Monday, Aug. 26, 1996

WELCOME TO HARD TRUTHS

By PEGGY NOONAN

Bob Dole's acceptance speech was big--stern, daring, even at moments Churchillian--but it was marked most by a kind of interrupted eloquence. The speech betrayed the weight of a few too many hands. Even in its strongest, most poetic passages there seemed to be something missing. When Dole stirringly pointed to the exits in the convention hall and declared the Republicans the party of Lincoln, he invited any bigoted delegates to leave, "as I stand here and hold this ground." But the way the section was constructed, it seemed as if he were telling the party it was bigoted and no longer welcome at his convention.

The speech didn't quite hang together. Yet it was a brave speech and deserves credit for its ambitions. It was brave first in that it ignored many of the time-honored conventions of political oratory, and did so in a way that asked a lot of the audience--especially the people in the hall. Half the delegates had been to dinner, had had a few drinks and were ready to rock. But Dole gave them little to play with. He didn't offer much humor, didn't inspire a chant, didn't ask them to hoot 'n' holler.
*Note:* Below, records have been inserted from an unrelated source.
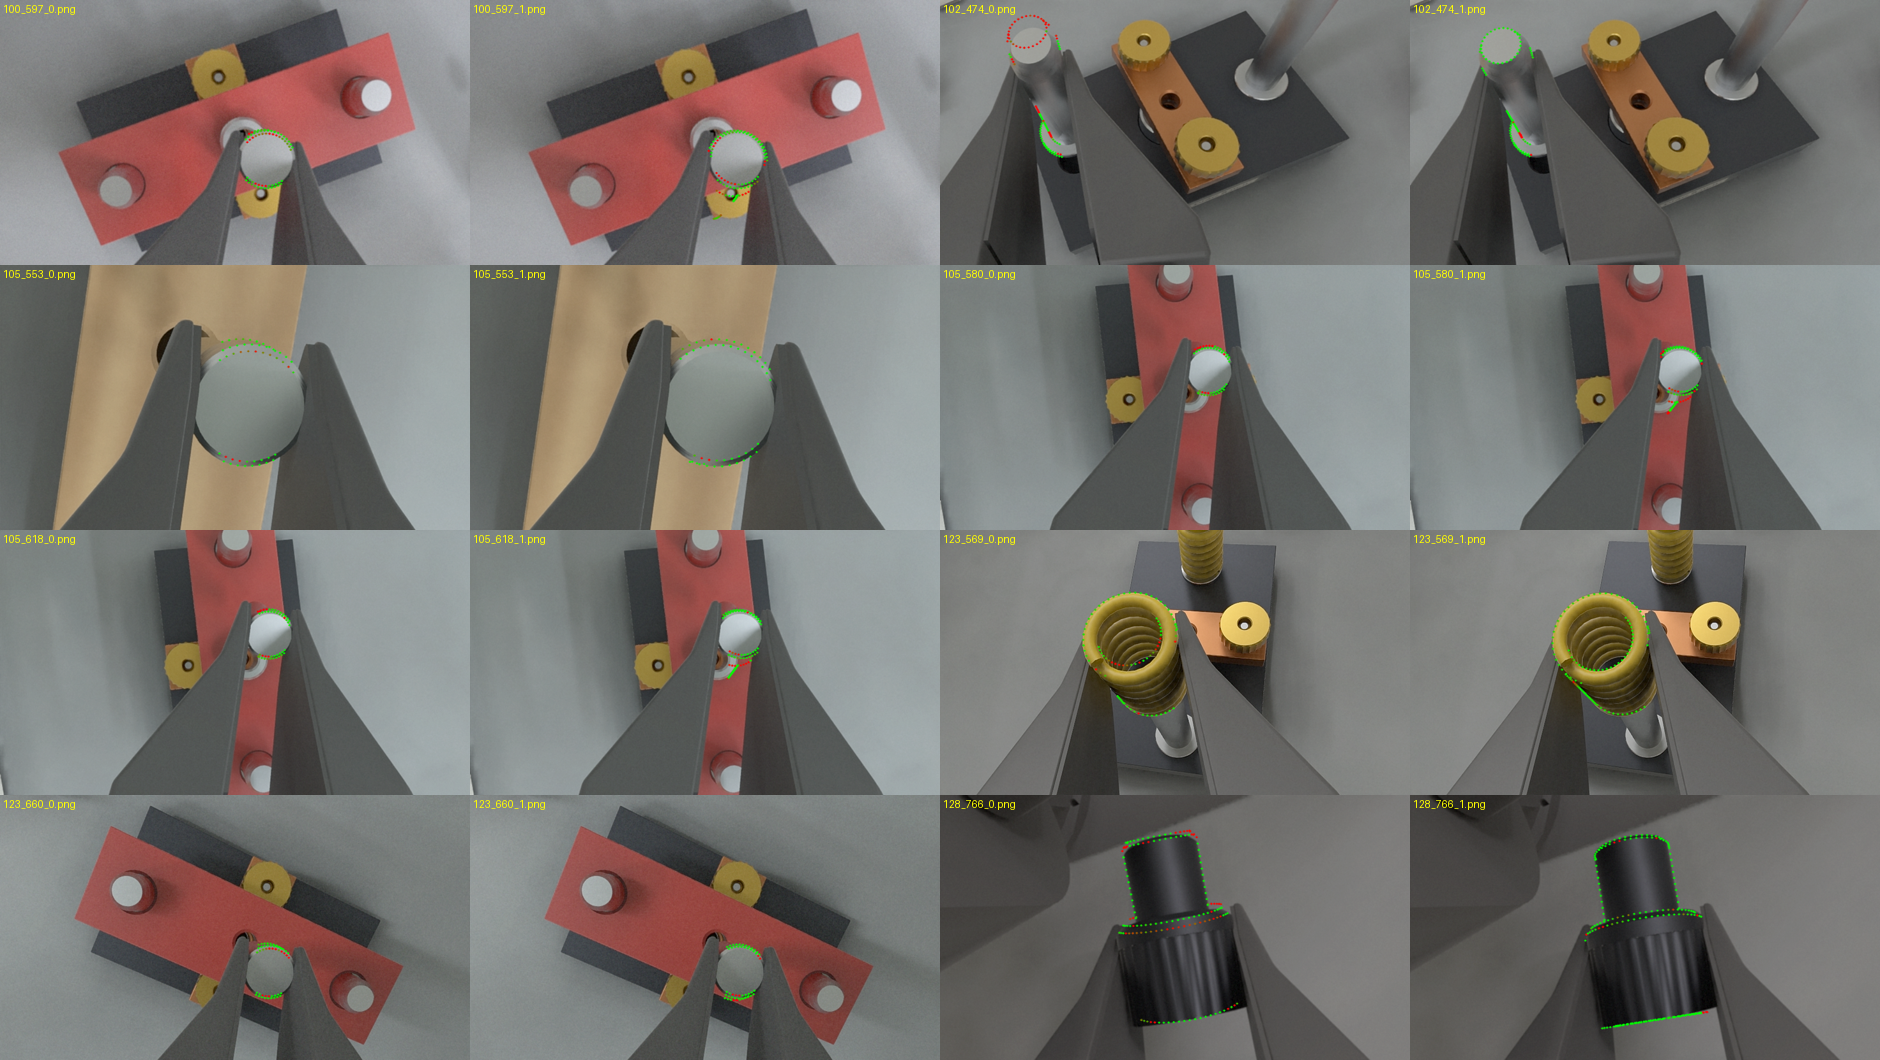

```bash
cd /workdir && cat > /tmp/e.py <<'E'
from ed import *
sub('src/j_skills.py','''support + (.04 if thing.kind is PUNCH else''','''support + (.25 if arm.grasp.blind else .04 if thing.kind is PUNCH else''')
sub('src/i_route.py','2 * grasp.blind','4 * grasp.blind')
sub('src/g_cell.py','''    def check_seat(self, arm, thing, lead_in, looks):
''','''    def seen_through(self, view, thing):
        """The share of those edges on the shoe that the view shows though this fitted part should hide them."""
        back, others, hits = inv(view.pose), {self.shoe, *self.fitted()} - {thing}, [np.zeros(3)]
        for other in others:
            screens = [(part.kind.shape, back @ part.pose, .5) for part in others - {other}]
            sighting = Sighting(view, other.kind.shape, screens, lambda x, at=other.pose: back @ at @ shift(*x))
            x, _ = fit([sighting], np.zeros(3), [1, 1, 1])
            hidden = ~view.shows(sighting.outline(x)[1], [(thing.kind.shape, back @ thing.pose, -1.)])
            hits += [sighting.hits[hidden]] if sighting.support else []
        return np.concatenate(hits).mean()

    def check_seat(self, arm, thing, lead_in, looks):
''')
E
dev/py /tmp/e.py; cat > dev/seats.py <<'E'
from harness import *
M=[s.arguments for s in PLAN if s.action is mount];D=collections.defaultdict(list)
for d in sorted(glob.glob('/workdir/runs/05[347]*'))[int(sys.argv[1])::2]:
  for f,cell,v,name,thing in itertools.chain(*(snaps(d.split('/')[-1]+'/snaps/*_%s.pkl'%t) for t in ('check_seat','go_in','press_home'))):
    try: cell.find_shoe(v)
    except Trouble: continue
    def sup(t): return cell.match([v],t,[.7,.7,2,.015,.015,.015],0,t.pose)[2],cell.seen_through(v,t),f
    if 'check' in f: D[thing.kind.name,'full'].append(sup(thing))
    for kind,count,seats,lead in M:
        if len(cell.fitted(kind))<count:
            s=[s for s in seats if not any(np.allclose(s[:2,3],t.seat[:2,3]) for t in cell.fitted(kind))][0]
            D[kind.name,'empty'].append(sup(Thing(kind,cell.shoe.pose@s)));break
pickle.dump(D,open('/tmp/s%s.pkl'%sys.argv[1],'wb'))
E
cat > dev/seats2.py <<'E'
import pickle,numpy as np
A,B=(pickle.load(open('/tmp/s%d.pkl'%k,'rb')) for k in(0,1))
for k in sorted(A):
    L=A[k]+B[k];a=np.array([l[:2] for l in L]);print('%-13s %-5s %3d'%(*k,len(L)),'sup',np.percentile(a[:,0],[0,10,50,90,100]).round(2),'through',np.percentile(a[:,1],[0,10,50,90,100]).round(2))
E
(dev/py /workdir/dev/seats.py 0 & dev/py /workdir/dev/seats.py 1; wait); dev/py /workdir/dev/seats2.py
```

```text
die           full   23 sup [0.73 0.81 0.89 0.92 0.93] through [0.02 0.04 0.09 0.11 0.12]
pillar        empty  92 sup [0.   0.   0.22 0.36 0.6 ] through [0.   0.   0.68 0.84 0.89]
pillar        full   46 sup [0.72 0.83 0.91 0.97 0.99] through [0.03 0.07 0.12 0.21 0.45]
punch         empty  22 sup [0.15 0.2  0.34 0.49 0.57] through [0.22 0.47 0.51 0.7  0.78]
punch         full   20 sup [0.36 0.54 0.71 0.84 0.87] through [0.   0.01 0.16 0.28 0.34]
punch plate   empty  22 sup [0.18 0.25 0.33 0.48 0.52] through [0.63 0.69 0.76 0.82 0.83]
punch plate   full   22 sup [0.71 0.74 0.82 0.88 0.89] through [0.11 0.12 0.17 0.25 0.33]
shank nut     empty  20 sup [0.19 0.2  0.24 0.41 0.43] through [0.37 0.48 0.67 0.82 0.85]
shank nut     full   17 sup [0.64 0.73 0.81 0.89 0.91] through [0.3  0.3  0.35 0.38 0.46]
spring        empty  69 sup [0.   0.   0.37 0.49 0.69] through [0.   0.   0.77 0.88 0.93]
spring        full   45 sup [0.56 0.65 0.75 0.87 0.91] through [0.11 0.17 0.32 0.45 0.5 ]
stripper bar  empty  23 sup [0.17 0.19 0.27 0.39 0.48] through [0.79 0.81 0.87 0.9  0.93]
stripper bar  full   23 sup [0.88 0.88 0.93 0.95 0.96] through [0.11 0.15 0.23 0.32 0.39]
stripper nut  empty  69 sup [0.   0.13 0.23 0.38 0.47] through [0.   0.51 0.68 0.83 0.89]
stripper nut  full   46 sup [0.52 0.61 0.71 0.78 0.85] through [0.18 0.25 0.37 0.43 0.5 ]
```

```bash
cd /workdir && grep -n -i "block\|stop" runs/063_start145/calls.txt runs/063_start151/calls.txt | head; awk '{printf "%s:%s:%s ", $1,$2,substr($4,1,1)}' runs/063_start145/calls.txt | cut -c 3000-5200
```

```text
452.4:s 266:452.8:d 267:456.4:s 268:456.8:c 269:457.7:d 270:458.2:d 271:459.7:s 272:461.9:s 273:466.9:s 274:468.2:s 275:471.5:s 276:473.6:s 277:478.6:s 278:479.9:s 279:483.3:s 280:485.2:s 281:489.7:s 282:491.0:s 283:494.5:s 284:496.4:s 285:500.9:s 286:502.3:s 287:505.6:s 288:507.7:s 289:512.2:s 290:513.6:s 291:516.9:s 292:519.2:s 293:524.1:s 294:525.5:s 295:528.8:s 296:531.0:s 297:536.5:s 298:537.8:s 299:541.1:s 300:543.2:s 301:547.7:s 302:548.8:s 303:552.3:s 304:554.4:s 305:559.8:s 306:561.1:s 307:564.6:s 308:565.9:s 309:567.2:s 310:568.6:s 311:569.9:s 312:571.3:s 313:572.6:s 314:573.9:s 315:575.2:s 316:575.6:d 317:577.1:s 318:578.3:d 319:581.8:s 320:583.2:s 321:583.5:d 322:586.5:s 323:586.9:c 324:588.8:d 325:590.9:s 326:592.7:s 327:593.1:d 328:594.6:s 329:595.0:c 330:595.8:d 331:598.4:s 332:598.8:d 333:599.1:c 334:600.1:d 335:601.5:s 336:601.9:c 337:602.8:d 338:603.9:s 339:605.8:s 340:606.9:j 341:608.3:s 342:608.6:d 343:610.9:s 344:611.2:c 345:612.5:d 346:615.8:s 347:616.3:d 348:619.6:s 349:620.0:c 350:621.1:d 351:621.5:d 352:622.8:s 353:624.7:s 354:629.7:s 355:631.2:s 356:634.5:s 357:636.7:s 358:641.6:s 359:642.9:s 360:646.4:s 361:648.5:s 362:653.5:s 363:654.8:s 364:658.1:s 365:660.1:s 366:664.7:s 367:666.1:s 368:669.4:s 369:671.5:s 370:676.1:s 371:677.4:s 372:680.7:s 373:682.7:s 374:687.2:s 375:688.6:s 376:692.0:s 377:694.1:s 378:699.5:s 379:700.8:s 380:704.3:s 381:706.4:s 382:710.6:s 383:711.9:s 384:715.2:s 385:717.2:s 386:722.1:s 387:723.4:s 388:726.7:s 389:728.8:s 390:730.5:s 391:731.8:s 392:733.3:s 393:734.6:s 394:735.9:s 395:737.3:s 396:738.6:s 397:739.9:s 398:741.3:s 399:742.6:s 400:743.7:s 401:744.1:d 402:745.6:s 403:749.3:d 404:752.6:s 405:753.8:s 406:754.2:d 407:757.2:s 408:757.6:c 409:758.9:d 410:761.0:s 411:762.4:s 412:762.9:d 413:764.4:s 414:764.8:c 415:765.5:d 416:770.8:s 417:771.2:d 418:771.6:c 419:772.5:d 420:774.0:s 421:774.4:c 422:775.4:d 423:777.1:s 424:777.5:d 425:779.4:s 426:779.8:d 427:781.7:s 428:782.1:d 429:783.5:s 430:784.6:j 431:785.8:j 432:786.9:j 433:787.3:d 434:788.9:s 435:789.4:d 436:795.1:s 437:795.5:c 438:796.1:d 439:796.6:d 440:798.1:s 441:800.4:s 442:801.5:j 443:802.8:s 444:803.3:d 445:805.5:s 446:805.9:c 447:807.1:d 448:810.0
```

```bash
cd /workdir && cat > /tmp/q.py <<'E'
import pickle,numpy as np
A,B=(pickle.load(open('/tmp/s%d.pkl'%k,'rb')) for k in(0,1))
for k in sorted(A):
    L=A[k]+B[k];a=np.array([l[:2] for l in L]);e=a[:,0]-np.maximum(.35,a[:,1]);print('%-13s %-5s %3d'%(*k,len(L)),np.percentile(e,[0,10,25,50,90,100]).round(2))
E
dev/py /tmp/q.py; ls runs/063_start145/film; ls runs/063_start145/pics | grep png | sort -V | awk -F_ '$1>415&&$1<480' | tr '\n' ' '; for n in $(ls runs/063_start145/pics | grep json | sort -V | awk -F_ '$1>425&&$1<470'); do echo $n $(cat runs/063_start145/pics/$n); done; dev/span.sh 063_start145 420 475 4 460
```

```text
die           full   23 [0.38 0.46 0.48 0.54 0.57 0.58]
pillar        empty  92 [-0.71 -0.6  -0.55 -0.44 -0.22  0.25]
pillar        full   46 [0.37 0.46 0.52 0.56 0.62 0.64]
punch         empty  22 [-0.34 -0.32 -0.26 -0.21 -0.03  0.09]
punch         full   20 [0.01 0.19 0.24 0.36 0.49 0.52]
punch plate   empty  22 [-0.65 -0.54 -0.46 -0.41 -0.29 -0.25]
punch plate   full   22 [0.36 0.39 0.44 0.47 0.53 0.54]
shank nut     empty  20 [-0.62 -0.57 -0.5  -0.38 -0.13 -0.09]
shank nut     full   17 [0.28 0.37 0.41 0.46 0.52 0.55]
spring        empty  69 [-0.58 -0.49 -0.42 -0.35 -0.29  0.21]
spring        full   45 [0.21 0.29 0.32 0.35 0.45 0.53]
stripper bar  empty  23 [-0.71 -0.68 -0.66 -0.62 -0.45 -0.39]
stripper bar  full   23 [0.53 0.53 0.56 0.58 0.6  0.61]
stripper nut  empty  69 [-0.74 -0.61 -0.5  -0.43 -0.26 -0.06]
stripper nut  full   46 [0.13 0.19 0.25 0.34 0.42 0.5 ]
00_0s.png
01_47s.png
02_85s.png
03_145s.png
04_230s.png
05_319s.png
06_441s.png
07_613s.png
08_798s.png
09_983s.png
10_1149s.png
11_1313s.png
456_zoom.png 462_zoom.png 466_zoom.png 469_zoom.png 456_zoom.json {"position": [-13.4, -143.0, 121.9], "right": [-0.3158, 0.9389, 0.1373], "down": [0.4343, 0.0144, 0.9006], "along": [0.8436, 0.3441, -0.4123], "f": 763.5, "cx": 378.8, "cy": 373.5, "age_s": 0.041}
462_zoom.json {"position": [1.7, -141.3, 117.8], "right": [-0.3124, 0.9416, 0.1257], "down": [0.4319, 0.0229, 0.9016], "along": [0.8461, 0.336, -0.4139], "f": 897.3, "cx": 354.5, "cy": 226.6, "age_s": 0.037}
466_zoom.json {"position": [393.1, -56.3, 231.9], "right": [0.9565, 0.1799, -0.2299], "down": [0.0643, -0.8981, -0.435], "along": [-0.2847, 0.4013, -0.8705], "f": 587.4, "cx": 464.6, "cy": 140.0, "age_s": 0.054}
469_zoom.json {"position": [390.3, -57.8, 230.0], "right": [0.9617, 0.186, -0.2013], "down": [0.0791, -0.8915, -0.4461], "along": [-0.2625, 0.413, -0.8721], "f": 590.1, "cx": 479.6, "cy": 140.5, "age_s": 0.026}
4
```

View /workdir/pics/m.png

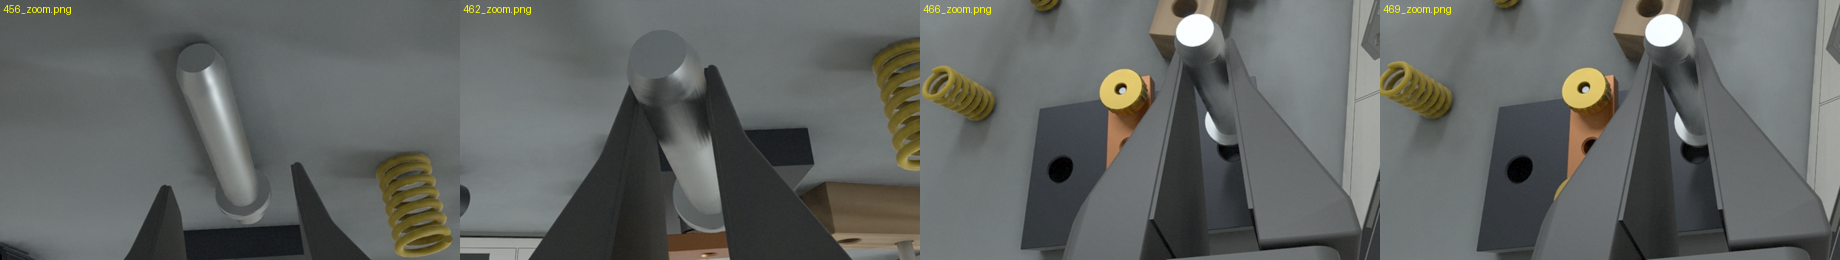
What he asked them to do was stand there and think. And that is a lot to ask of a delegate surrounded by guys in elephant hats. But the most interesting part of the speech's bravery was its high moral seriousness; it attempted to address what really ails America. And it did so while rejecting the florid optimism of political speeches and asserting instead that America is in trouble because of the way modern Americans have been living their lives. He scored the small corruptions of our lives, of ambition and unthinking selfishness that damage first individuals, then a whole society.

"Permissive and destructive behavior must be opposed," Dole said, "honor and liberty must be restored." How? Through personal "right conduct, every day at every level." What stops us from rising above ourselves? The answer was beautifully put--if not utterly convincing: "It is because for too long we have had a leadership that has been unwilling to risk the truth...An Administration in its very existence communicates this day by day until it flows down like rain. And the rain becomes a river, and the river becomes a flood."

But what worked on page didn't always work onstage. Dole never seemed to "own" the speech, didn't have it absorbed so deep it was bubbles in his blood. My guess is he never really liked it, but stuck with it because his previous collaboration with his speechwriter, the novelist Mark Helprin, was such a hit. Aaargh, eggheads all liked the resignation speech, do it again. There was a lovely spareness to certain small sections, and if it had been sustained, it would have resulted in elegance. Helprin had given Dole a first draft of the speech on April 22, then met with him roughly a dozen times to work on it. But in San Diego things unraveled when Dole asked for new writers. Soon sections of eloquence were followed by blocks of boilerplate. After more than a dozen drafts, Helprin turned in his beeper and went home to upstate New York. There he issued a statement. It said in part, "Early on I was happy to volunteer to Senator Dole a first draft of an acceptance speech, and he then made it his own...In the end the legitimate and understandable requirements of political speechwriting did not mesh with the principles of my profession, which I can in no circumstances abandon. So I stood down, without rancor."

That is pretty strong rhetoric. Perhaps some of the best at the convention.

Peggy Noonan was a speechwriter for Presidents Reagan and Bush.